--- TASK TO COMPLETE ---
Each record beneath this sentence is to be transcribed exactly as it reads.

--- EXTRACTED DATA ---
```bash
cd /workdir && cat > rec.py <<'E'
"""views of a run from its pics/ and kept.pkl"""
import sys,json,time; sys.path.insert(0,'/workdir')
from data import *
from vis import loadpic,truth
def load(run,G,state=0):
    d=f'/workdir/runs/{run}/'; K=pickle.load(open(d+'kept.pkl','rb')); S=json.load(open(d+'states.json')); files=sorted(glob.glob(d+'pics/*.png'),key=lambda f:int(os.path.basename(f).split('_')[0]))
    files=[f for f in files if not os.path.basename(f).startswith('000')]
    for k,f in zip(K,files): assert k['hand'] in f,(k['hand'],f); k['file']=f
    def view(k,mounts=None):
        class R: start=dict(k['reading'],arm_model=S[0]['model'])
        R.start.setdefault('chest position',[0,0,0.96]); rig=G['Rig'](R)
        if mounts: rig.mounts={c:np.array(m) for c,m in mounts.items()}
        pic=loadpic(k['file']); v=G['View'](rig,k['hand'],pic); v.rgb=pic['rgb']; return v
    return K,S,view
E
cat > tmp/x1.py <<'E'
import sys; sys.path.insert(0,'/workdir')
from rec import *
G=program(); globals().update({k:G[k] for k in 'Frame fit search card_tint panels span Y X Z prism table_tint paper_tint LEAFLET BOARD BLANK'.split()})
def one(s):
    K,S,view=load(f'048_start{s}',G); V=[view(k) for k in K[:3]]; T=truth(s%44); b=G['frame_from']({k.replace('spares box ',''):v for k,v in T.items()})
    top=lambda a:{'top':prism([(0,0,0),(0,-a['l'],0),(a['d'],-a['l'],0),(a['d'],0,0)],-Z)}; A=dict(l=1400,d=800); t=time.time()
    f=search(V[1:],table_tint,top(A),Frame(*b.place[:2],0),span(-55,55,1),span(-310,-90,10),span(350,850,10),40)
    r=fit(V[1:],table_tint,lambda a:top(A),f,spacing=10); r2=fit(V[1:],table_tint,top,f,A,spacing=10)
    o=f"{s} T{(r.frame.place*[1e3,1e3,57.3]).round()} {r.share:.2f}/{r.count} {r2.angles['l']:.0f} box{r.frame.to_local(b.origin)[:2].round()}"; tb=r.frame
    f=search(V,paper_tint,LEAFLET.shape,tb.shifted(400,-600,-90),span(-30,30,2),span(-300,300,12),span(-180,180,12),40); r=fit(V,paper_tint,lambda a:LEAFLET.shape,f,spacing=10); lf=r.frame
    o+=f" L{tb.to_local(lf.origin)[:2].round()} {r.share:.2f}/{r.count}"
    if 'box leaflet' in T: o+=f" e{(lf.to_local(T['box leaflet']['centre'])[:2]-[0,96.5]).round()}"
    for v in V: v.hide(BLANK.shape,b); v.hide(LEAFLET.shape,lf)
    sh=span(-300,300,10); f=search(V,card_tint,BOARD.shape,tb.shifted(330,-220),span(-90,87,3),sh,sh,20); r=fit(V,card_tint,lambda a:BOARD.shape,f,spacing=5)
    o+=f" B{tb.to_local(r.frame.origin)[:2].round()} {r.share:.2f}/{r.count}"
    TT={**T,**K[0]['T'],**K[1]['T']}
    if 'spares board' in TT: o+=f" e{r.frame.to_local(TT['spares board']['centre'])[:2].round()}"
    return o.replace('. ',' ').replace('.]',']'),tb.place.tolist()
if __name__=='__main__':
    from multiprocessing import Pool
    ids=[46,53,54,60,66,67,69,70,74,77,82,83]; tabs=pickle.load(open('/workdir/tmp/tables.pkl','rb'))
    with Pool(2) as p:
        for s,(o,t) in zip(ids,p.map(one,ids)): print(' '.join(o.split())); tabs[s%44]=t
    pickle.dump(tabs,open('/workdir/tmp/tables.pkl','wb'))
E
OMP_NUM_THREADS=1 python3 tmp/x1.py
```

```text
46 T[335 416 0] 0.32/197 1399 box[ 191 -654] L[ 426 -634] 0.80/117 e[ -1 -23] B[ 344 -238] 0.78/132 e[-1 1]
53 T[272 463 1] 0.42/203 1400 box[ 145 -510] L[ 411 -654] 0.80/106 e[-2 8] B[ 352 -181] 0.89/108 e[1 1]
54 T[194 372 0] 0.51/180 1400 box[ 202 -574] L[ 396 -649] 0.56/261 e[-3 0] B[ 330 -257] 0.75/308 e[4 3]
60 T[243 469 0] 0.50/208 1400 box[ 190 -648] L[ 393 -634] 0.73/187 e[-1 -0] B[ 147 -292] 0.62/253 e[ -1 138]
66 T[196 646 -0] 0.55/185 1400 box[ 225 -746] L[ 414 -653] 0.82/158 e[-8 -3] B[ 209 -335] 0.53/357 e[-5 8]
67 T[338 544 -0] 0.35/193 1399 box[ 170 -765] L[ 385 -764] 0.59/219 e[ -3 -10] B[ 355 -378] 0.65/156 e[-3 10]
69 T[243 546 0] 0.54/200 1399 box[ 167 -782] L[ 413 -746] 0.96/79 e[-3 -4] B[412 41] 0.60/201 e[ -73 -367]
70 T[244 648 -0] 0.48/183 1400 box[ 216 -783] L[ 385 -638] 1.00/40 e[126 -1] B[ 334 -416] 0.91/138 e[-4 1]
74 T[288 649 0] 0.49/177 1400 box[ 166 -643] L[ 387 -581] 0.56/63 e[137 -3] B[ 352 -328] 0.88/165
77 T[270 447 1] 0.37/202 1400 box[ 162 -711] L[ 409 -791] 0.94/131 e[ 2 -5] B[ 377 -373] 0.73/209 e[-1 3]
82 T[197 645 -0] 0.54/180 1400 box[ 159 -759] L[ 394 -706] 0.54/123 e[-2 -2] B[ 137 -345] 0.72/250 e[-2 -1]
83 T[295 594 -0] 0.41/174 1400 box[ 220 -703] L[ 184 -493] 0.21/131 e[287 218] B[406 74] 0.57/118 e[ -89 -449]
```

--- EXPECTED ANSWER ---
```bash
cd /workdir && cat > rec.py <<'E'
"""views of a run from its pics/ and kept.pkl"""
import sys,json,time; sys.path.insert(0,'/workdir')
from data import *
from vis import loadpic,truth
def load(run,G,state=0):
    d=f'/workdir/runs/{run}/'; K=pickle.load(open(d+'kept.pkl','rb')); S=json.load(open(d+'states.json')); files=sorted(glob.glob(d+'pics/*.png'),key=lambda f:int(os.path.basename(f).split('_')[0]))
    files=[f for f in files if not os.path.basename(f).startswith('000')]
    for k,f in zip(K,files): assert k['hand'] in f,(k['hand'],f); k['file']=f
    def view(k,mounts=None):
        class R: start=dict(k['reading'],arm_model=S[0]['model'])
        R.start.setdefault('chest position',[0,0,0.96]); rig=G['Rig'](R)
        if mounts: rig.mounts={c:np.array(m) for c,m in mounts.items()}
        pic=loadpic(k['file']); v=G['View'](rig,k['hand'],pic); v.rgb=pic['rgb']; return v
    return K,S,view
E
cat > tmp/x1.py <<'E'
import sys; sys.path.insert(0,'/workdir')
from rec import *
G=program(); globals().update({k:G[k] for k in 'Frame fit search card_tint panels span Y X Z prism table_tint paper_tint LEAFLET BOARD BLANK'.split()})
def one(s):
    K,S,view=load(f'048_start{s}',G); V=[view(k) for k in K[:3]]; T=truth(s%44); b=G['frame_from']({k.replace('spares box ',''):v for k,v in T.items()})
    top=lambda a:{'top':prism([(0,0,0),(0,-a['l'],0),(a['d'],-a['l'],0),(a['d'],0,0)],-Z)}; A=dict(l=1400,d=800); t=time.time()
    f=search(V[1:],table_tint,top(A),Frame(*b.place[:2],0),span(-55,55,1),span(-310,-90,10),span(350,850,10),40)
    r=fit(V[1:],table_tint,lambda a:top(A),f,spacing=10); r2=fit(V[1:],table_tint,top,f,A,spacing=10)
    o=f"{s} T{(r.frame.place*[1e3,1e3,57.3]).round()} {r.share:.2f}/{r.count} {r2.angles['l']:.0f} box{r.frame.to_local(b.origin)[:2].round()}"; tb=r.frame
    f=search(V,paper_tint,LEAFLET.shape,tb.shifted(400,-600,-90),span(-30,30,2),span(-300,300,12),span(-180,180,12),40); r=fit(V,paper_tint,lambda a:LEAFLET.shape,f,spacing=10); lf=r.frame
    o+=f" L{tb.to_local(lf.origin)[:2].round()} {r.share:.2f}/{r.count}"
    if 'box leaflet' in T: o+=f" e{(lf.to_local(T['box leaflet']['centre'])[:2]-[0,96.5]).round()}"
    for v in V: v.hide(BLANK.shape,b); v.hide(LEAFLET.shape,lf)
    sh=span(-300,300,10); f=search(V,card_tint,BOARD.shape,tb.shifted(330,-220),span(-90,87,3),sh,sh,20); r=fit(V,card_tint,lambda a:BOARD.shape,f,spacing=5)
    o+=f" B{tb.to_local(r.frame.origin)[:2].round()} {r.share:.2f}/{r.count}"
    TT={**T,**K[0]['T'],**K[1]['T']}
    if 'spares board' in TT: o+=f" e{r.frame.to_local(TT['spares board']['centre'])[:2].round()}"
    return o.replace('. ',' ').replace('.]',']'),tb.place.tolist()
if __name__=='__main__':
    from multiprocessing import Pool
    ids=[46,53,54,60,66,67,69,70,74,77,82,83]; tabs=pickle.load(open('/workdir/tmp/tables.pkl','rb'))
    with Pool(2) as p:
        for s,(o,t) in zip(ids,p.map(one,ids)): print(' '.join(o.split())); tabs[s%44]=t
    pickle.dump(tabs,open('/workdir/tmp/tables.pkl','wb'))
E
OMP_NUM_THREADS=1 python3 tmp/x1.py
```

```text
46 T[335 416 0] 0.32/197 1399 box[ 191 -654] L[ 426 -634] 0.80/117 e[ -1 -23] B[ 344 -238] 0.78/132 e[-1 1]
53 T[272 463 1] 0.42/203 1400 box[ 145 -510] L[ 411 -654] 0.80/106 e[-2 8] B[ 352 -181] 0.89/108 e[1 1]
54 T[194 372 0] 0.51/180 1400 box[ 202 -574] L[ 396 -649] 0.56/261 e[-3 0] B[ 330 -257] 0.75/308 e[4 3]
60 T[243 469 0] 0.50/208 1400 box[ 190 -648] L[ 393 -634] 0.73/187 e[-1 -0] B[ 147 -292] 0.62/253 e[ -1 138]
66 T[196 646 -0] 0.55/185 1400 box[ 225 -746] L[ 414 -653] 0.82/158 e[-8 -3] B[ 209 -335] 0.53/357 e[-5 8]
67 T[338 544 -0] 0.35/193 1399 box[ 170 -765] L[ 385 -764] 0.59/219 e[ -3 -10] B[ 355 -378] 0.65/156 e[-3 10]
69 T[243 546 0] 0.54/200 1399 box[ 167 -782] L[ 413 -746] 0.96/79 e[-3 -4] B[412 41] 0.60/201 e[ -73 -367]
70 T[244 648 -0] 0.48/183 1400 box[ 216 -783] L[ 385 -638] 1.00/40 e[126 -1] B[ 334 -416] 0.91/138 e[-4 1]
74 T[288 649 0] 0.49/177 1400 box[ 166 -643] L[ 387 -581] 0.56/63 e[137 -3] B[ 352 -328] 0.88/165
77 T[270 447 1] 0.37/202 1400 box[ 162 -711] L[ 409 -791] 0.94/131 e[ 2 -5] B[ 377 -373] 0.73/209 e[-1 3]
82 T[197 645 -0] 0.54/180 1400 box[ 159 -759] L[ 394 -706] 0.54/123 e[-2 -2] B[ 137 -345] 0.72/250 e[-2 -1]
83 T[295 594 -0] 0.41/174 1400 box[ 220 -703] L[ 184 -493] 0.21/131 e[287 218] B[406 74] 0.57/118 e[ -89 -449]
```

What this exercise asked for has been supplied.